Politico

How the Pandemic Swung Key Races for Democrats

The pandemic continues to haunt Donald Trump and Republicans’ electoral chances — a political sort of long Covid.

According to his own pollsters, the former president’s misguided and unreliable management of the public health crisis cost him the 2020 election.

Now there is evidence that the demographic change spurred by Republicans’ and Democrats’ divergent responses to the pandemic likely cost Republicans a number of key seats in the 2022 midterms. And the fallout, fueled by cross-country migration and even the Covid death toll, could linger into 2024 and beyond.

Data from the U.S. Postal Service and Census Bureau shows how the pandemic drove urban professionals who were able to work remotely — disproportionately Democrats — out of coastal, progressive cities to seek more space or recreational amenities in the nation’s suburbs and Sun Belt. This moved liberals out of electoral districts where Democrats reliably won by large margins into many purple regions that had the potential to swing with just small changes to the map.

And because partisan gerrymanderers carved up new districts before the extent of pandemic mobility data was understood, they could not neutralize the population shifts. And pollsters were none the wiser.

Some of the tightest Senate races took place in Nevada and Arizona, states that the Census Bureau found attracted some of the greatest population growth.

In one of the most watched 2022 races, Arizona’s Republican gubernatorial candidate Kari Lake — an ardent election denier and so-called Trump in heels — was expected to narrowly defeat Democratic Secretary of State Katie Hobbs. FiveThirtyEight simulations gave her 2-to-1 odds and a 2.2-point margin.

But Arizona’s most populous region, Maricopa County gained nearly 100,000 people since 2018, and Democrats’ margins rose by 17 points since that year. Lake lost by just 17,000 votes.

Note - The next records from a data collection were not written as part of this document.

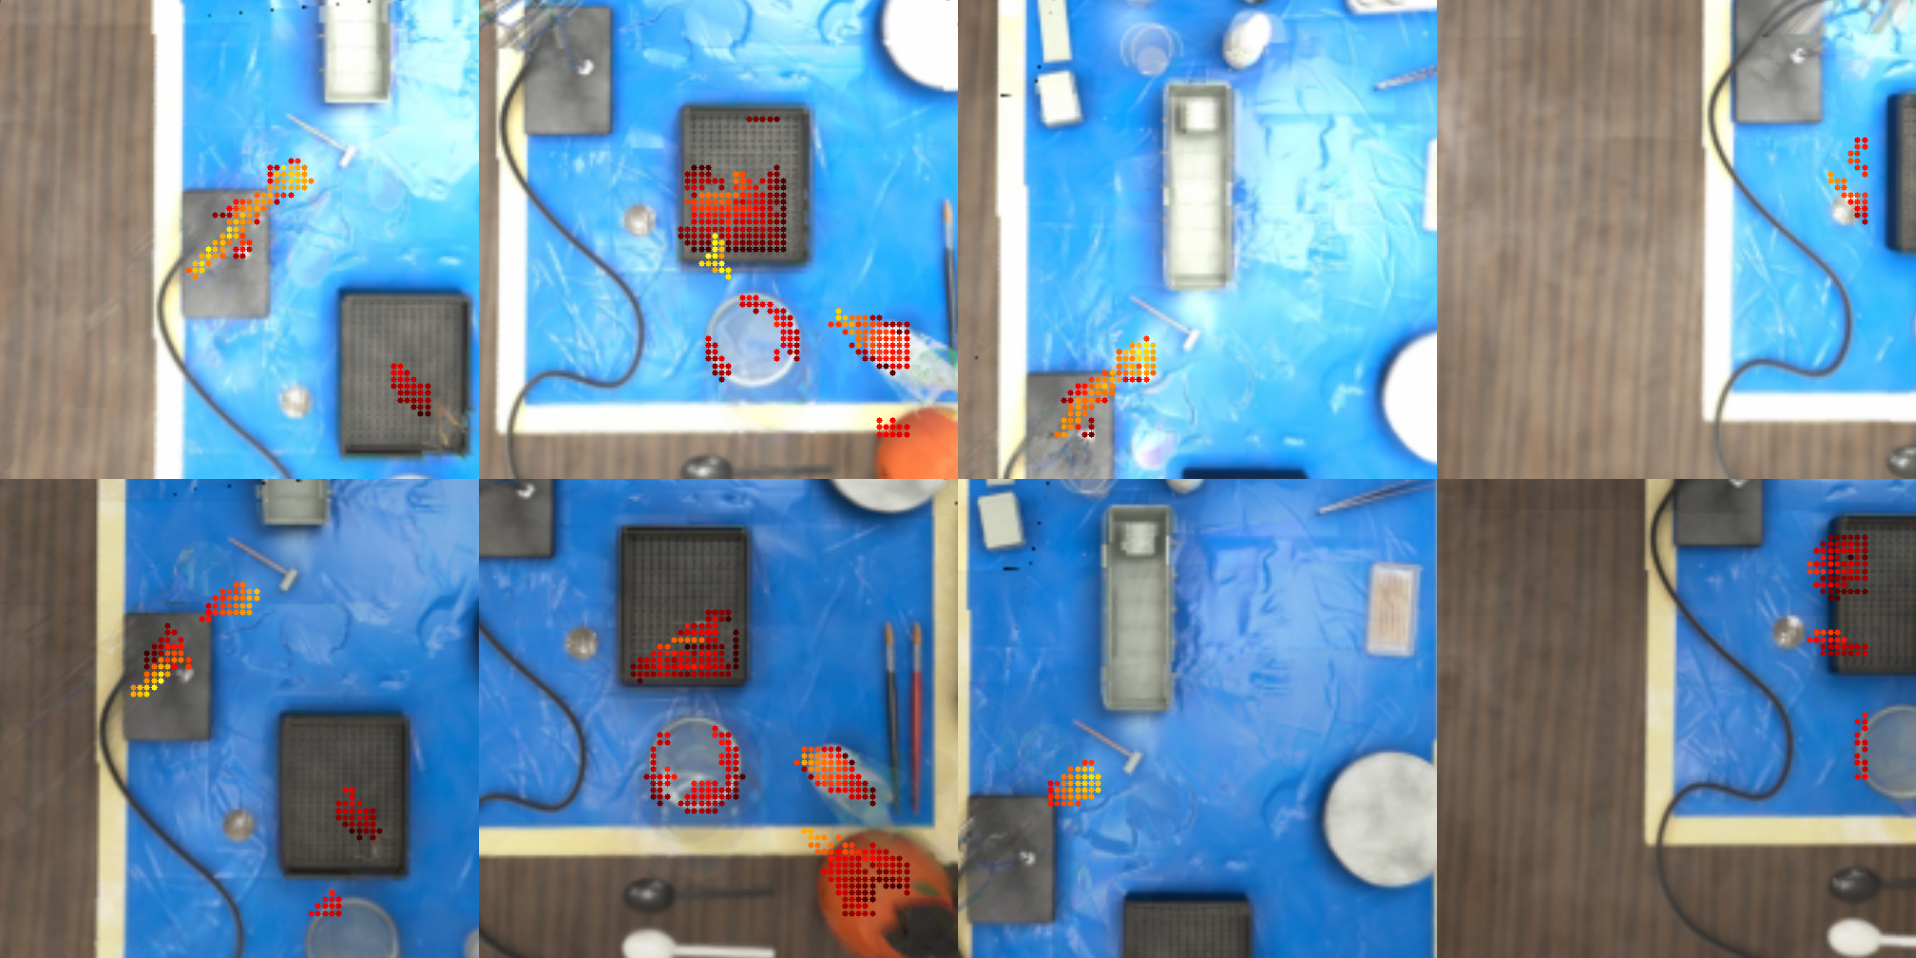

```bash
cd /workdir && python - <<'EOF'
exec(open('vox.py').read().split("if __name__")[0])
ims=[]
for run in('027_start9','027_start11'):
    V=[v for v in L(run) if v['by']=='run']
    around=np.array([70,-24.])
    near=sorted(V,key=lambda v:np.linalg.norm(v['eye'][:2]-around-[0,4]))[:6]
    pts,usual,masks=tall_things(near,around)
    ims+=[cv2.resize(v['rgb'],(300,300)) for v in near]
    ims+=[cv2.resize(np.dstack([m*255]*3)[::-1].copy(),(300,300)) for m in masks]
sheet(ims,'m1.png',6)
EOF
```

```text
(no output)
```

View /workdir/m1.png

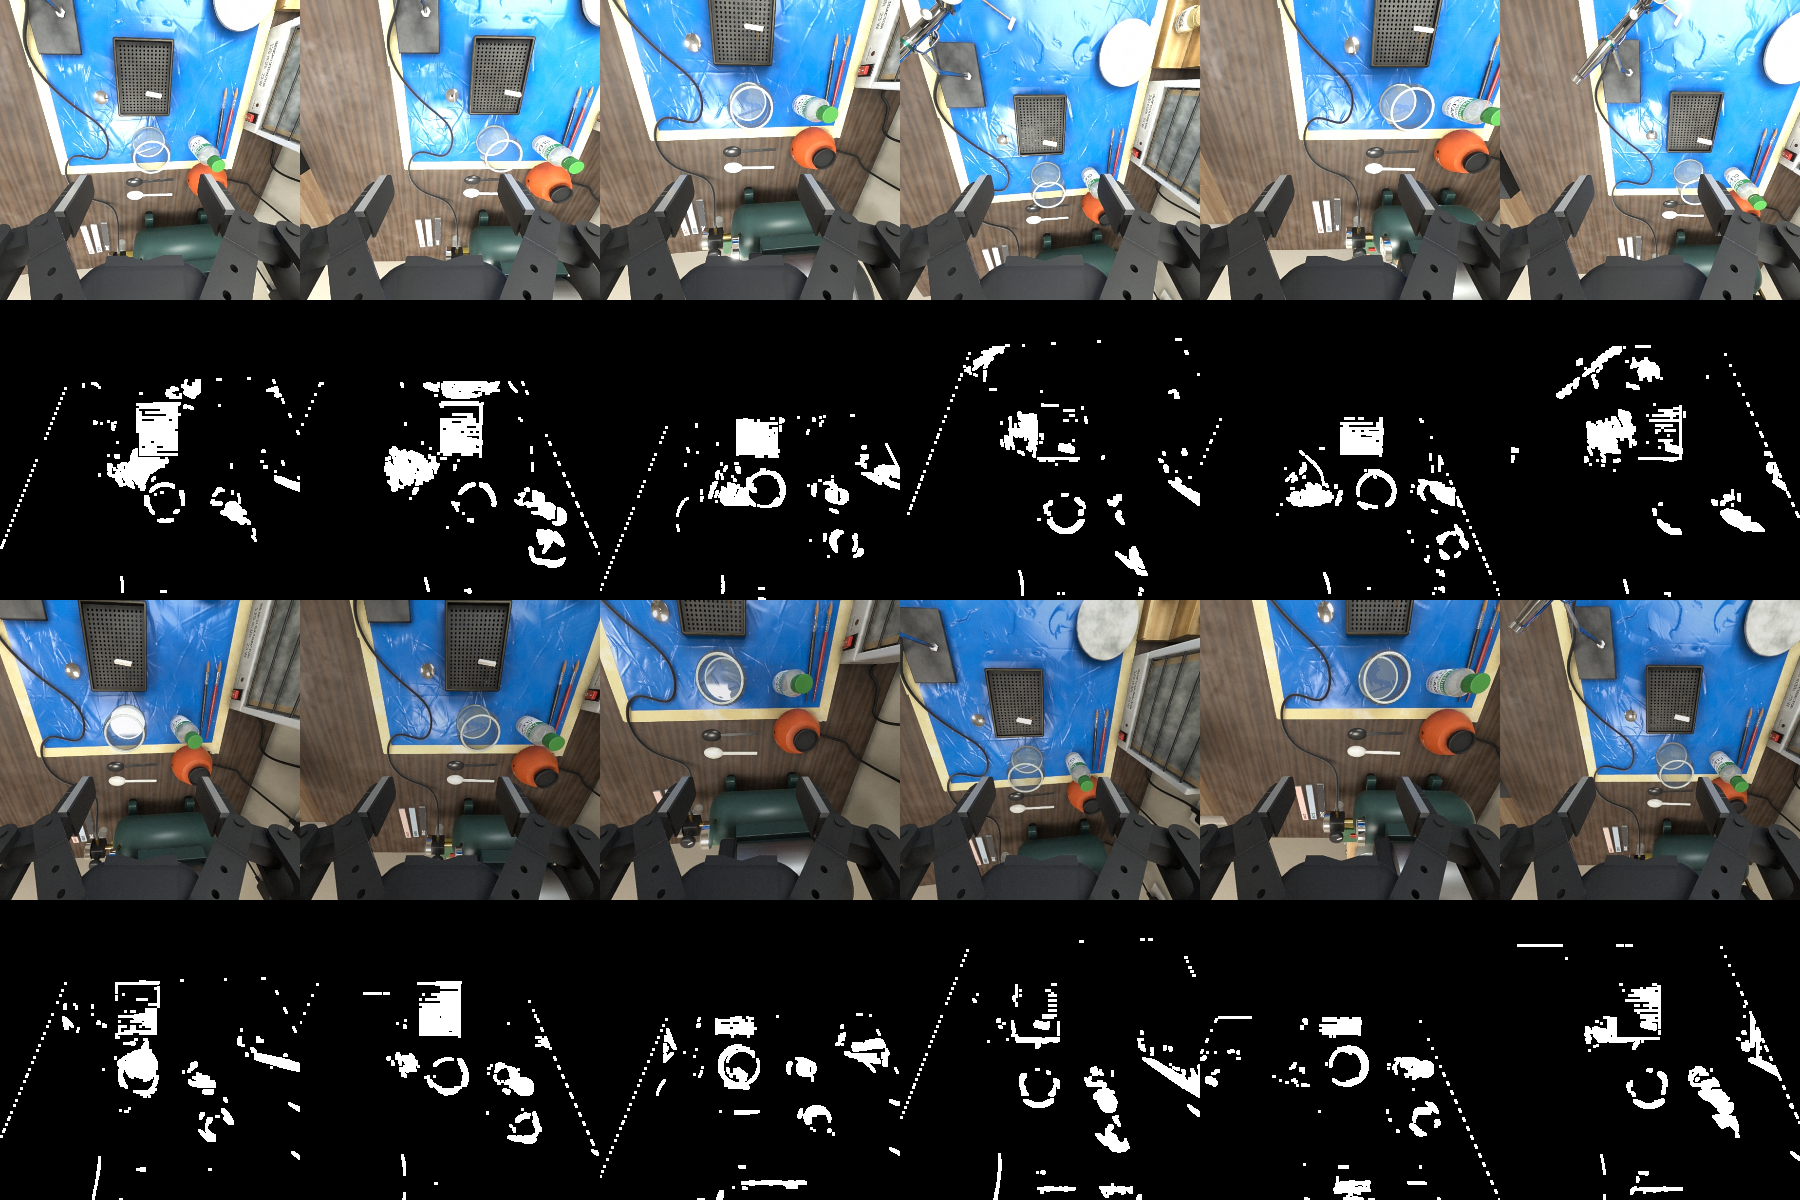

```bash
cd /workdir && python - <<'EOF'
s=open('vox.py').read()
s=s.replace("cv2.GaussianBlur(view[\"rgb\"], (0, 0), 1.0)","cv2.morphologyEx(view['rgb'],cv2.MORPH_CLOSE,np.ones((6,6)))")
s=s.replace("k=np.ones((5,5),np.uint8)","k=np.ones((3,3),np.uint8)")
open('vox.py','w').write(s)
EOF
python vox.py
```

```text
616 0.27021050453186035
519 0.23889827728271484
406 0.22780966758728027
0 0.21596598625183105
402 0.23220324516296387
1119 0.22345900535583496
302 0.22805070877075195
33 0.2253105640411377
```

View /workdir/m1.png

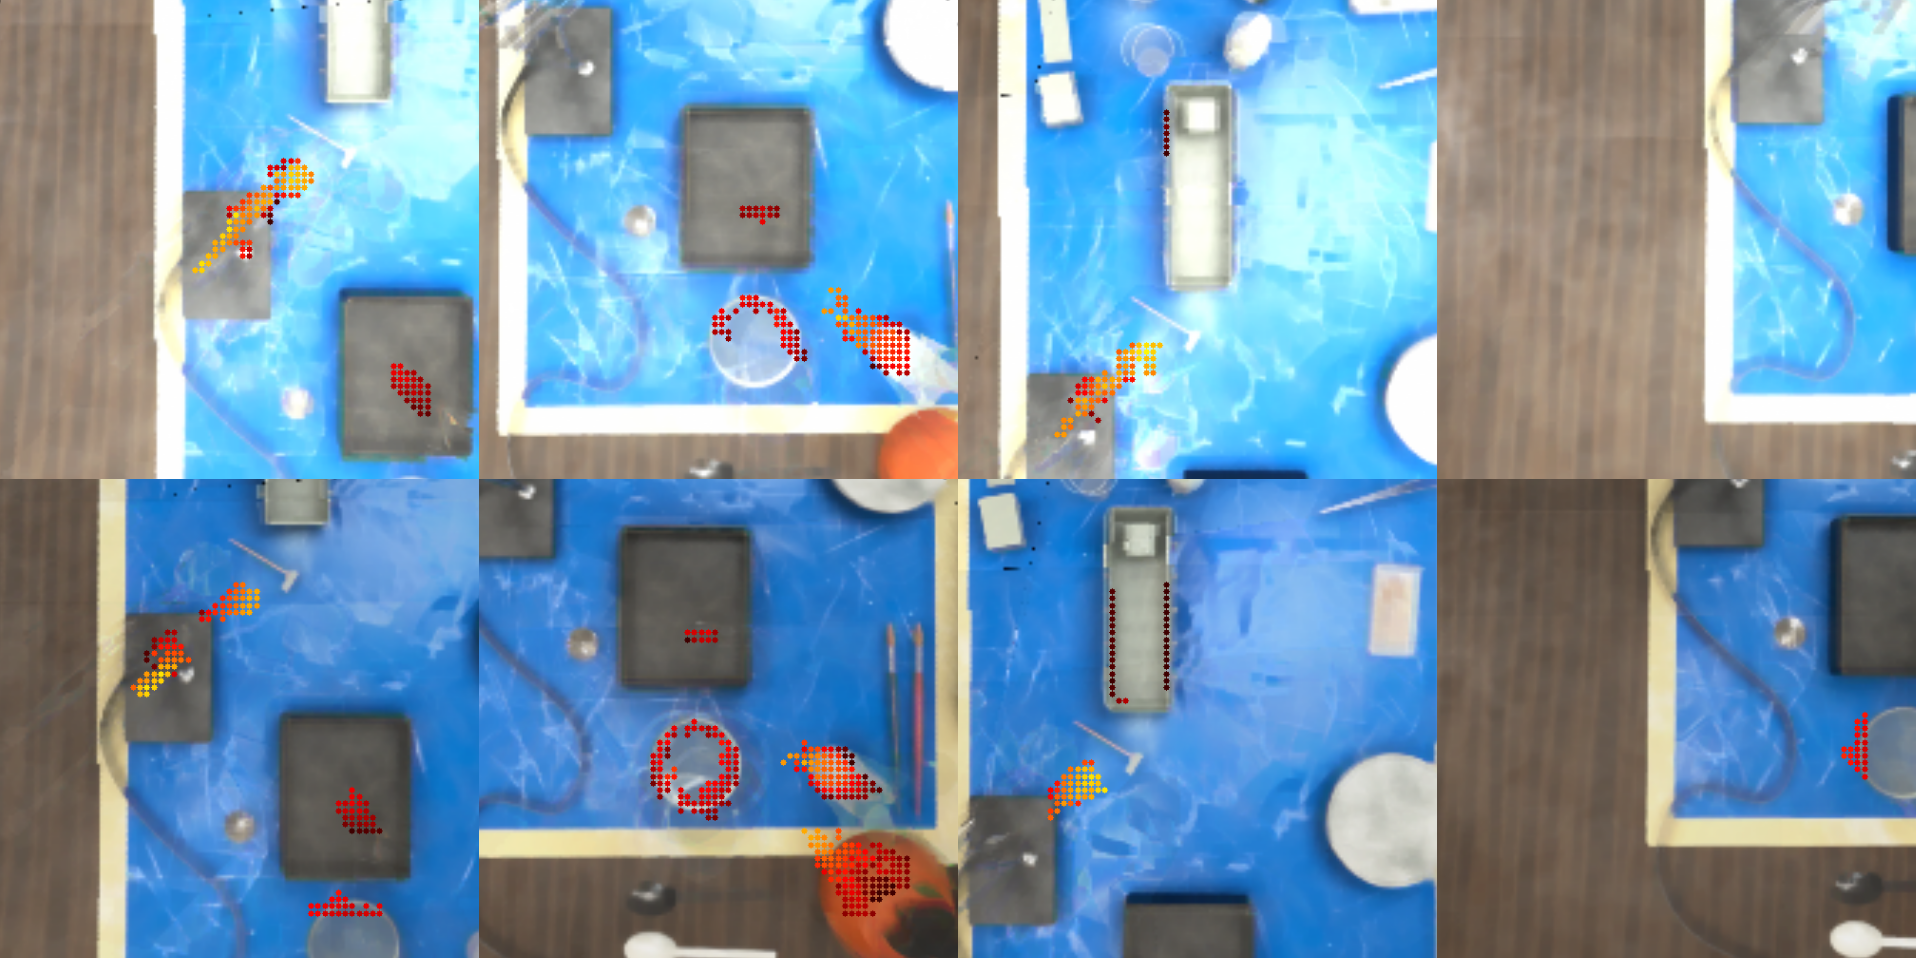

Pima County, which includes Tucson, gained 16,000 people and its margins in the gubernatorial race swung 16 points for Democrats since 2018. It also gave a scare to Republican House candidate Juan Ciscomani, who FiveThirtyEight gave a 93 percent chance of victory and a 9.4 percent projected margin. Instead, he won by only 1 percent, around 3,500 votes.

Elsewhere in the Southwest, in Colorado’s 8th District, Republican Barbara Kirkmeyer was projected to win her House race by an 8-point margin and in 9-out-of-10 simulations by FiveThirtyEight. Instead, Democrat Yadira Caraveo carried the election by a margin of less than 2,000 votes.

The heavily gerrymandered district includes parts of Adams and Weld Counties, Denver suburbs that together grew by nearly 35,000 residents since 2018. Using the 2018 and 2022 Colorado governor’s races as indicators, Adams and Weld swung 8 and 6 points in Democrats’ favor.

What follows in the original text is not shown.